2008 Gearon was given her first solo show in London with Phillip du Pury, Auction House. Exhibition containing double exposures. [WWD]

2009 The Ace Gallery Los Angeles. The double exposure project. Explosure

2012 In partnership with the New York Times Magazine, Tearney was asked to make a series of short films.

2013 a new book came out "Tierney Gearon: The Alphabet Book", "Shape Color", and For the book, Gearon collaborated with her two youngest children, of her four, to make scenes for each letter of the alphabet. Scenes include "Naughty Nurse" and "Private Princess. The work was published as a book in 2013 by Damiani.

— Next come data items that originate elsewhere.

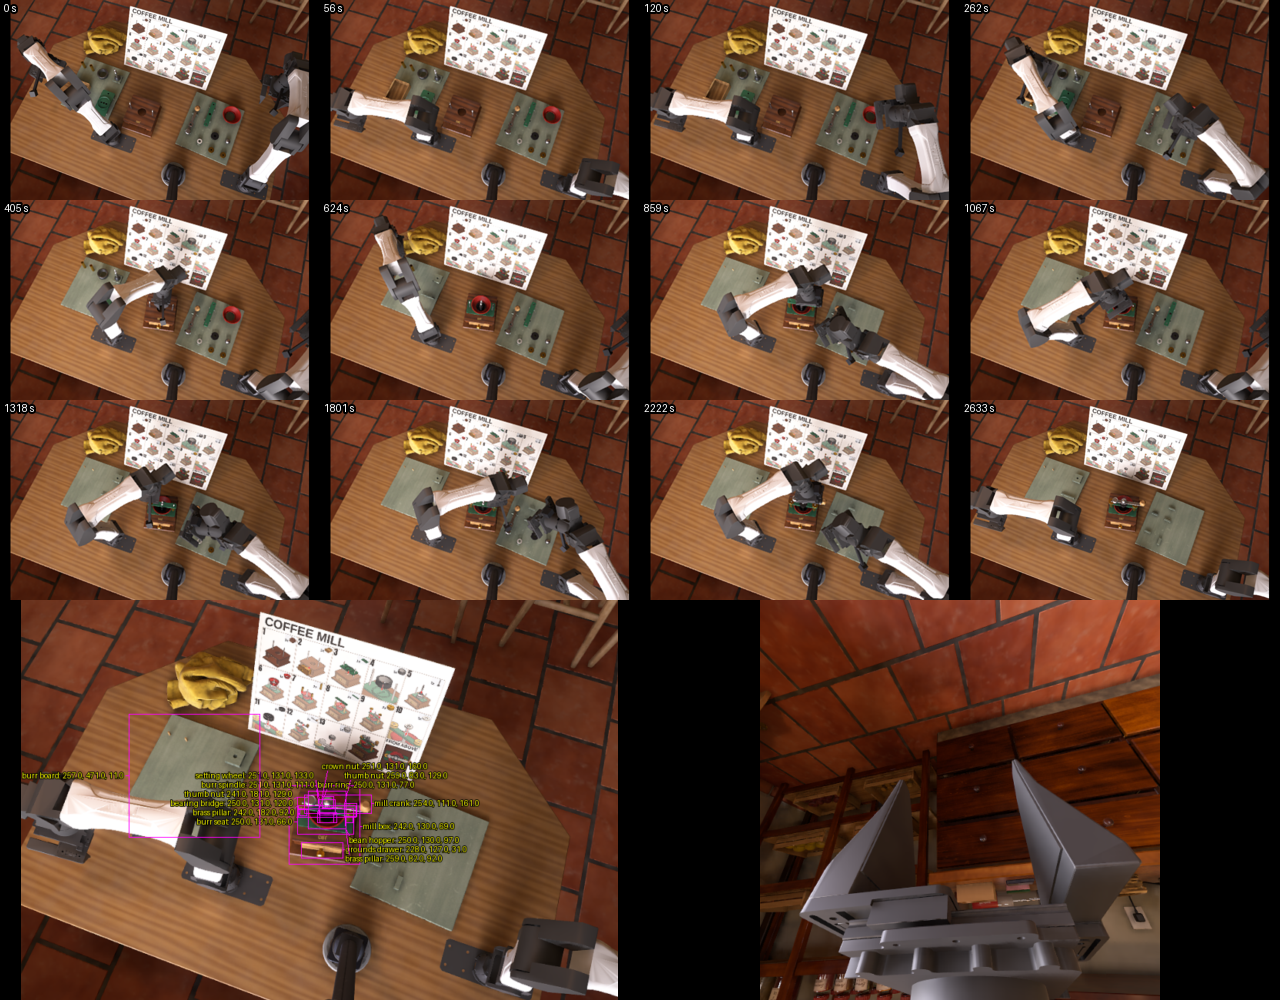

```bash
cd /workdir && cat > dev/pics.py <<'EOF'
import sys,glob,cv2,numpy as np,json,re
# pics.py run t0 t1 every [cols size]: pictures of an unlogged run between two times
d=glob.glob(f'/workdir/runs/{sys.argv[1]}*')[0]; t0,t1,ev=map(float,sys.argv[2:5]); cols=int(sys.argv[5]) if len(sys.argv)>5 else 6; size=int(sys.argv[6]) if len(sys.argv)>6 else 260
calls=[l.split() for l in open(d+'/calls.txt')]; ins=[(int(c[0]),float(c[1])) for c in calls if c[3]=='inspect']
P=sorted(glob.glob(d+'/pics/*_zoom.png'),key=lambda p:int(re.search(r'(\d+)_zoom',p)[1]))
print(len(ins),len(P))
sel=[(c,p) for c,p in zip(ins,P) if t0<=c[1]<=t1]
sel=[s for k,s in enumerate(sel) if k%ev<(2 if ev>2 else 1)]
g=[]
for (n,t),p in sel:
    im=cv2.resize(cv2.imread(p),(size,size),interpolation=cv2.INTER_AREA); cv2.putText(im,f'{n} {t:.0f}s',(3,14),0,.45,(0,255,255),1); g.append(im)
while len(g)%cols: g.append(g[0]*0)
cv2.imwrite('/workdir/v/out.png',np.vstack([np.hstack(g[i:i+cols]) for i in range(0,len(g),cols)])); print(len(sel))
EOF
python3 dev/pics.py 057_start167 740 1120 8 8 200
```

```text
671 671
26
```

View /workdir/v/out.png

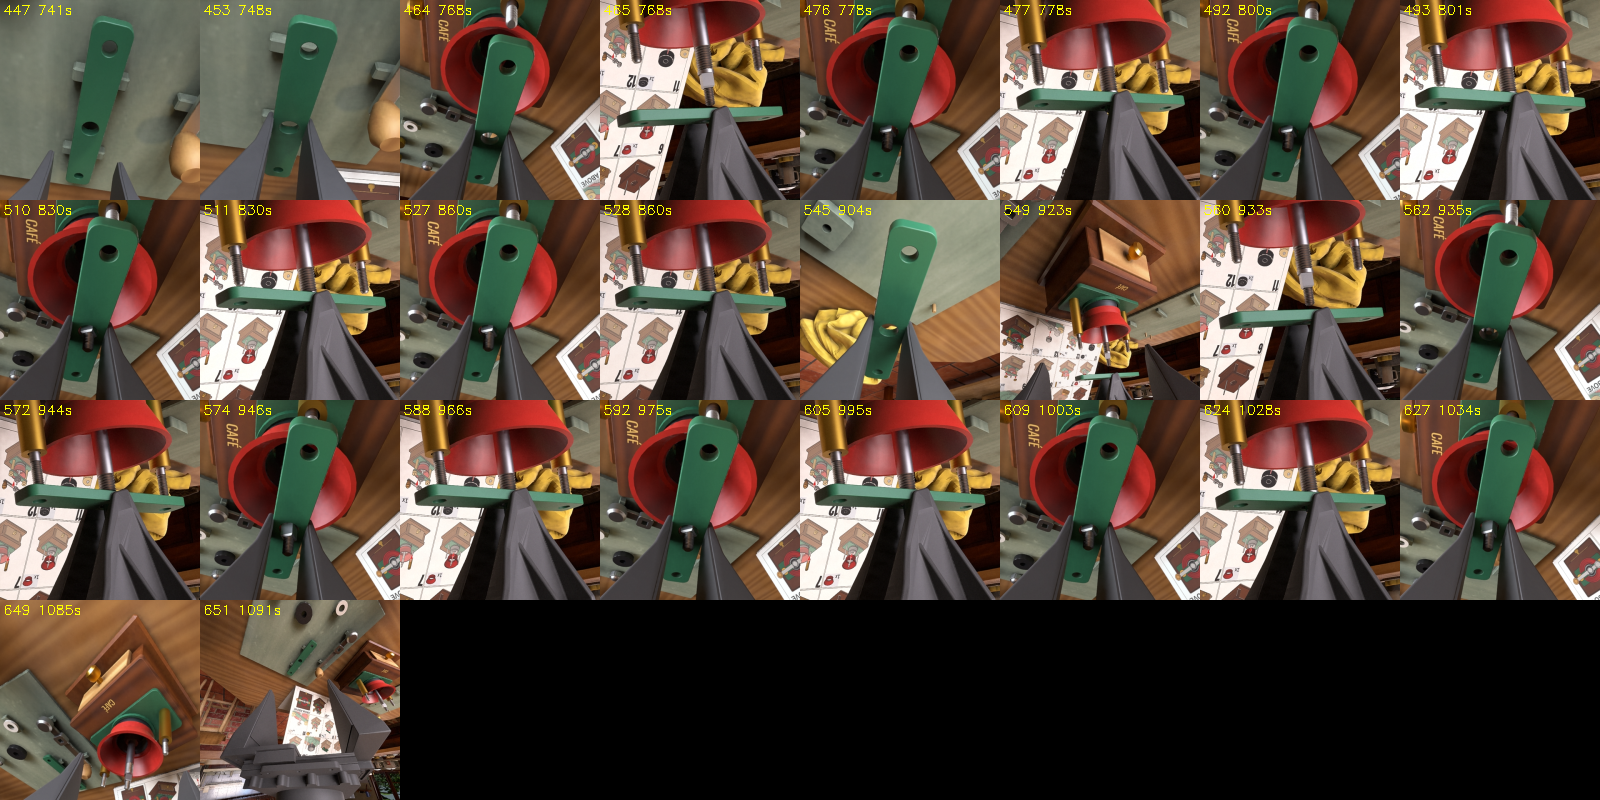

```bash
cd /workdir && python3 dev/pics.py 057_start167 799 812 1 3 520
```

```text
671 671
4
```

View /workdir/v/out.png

==Tierney Gearon: The Mother Project==

Tierney Gearon in 2006 was the subject of a documentary film titled "Tierney Gearon: The Mother Project." The film by Jack Youngelson & Peter Sutherland follows the artist as she photographs her mother. During the course of the film, she moves back to the United States and has another child. The controversy surrounding the photographs of her children is talked about and Gearon speaks the current difficulties of photographing her mentally ill mother. The film was released in 2007.

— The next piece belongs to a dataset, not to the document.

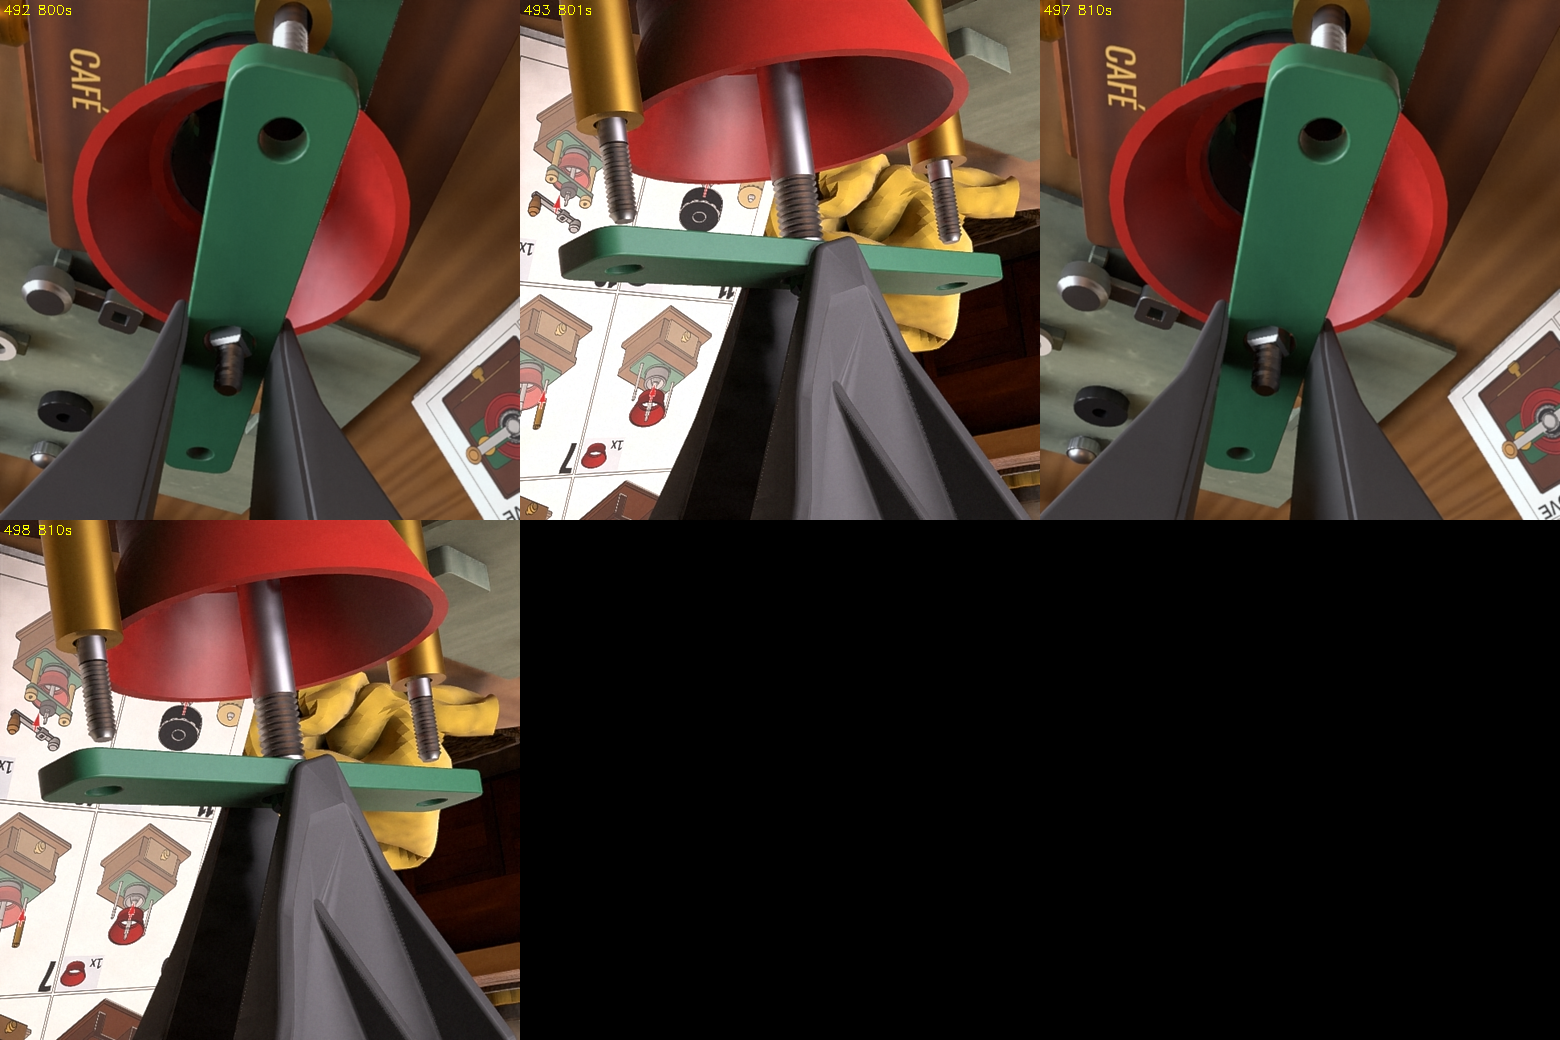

She is a contributor for Above magazine. Her work is widely collected and is in Saatchi's collection, the Scottish National Portrait Gallery, and Phillips de Pury & Company in London. She is represented by Yossi Milo Gallery in New York City and Jackson Fine Art in Atlanta, Georgia.

==Monographs==
- "Daddy, Where are You". Steidl. (2008) (ISBN 386521309X)
- "Tierney Gearon: Alphabet Book." Damiani. (2013) (ISBN 8862083203)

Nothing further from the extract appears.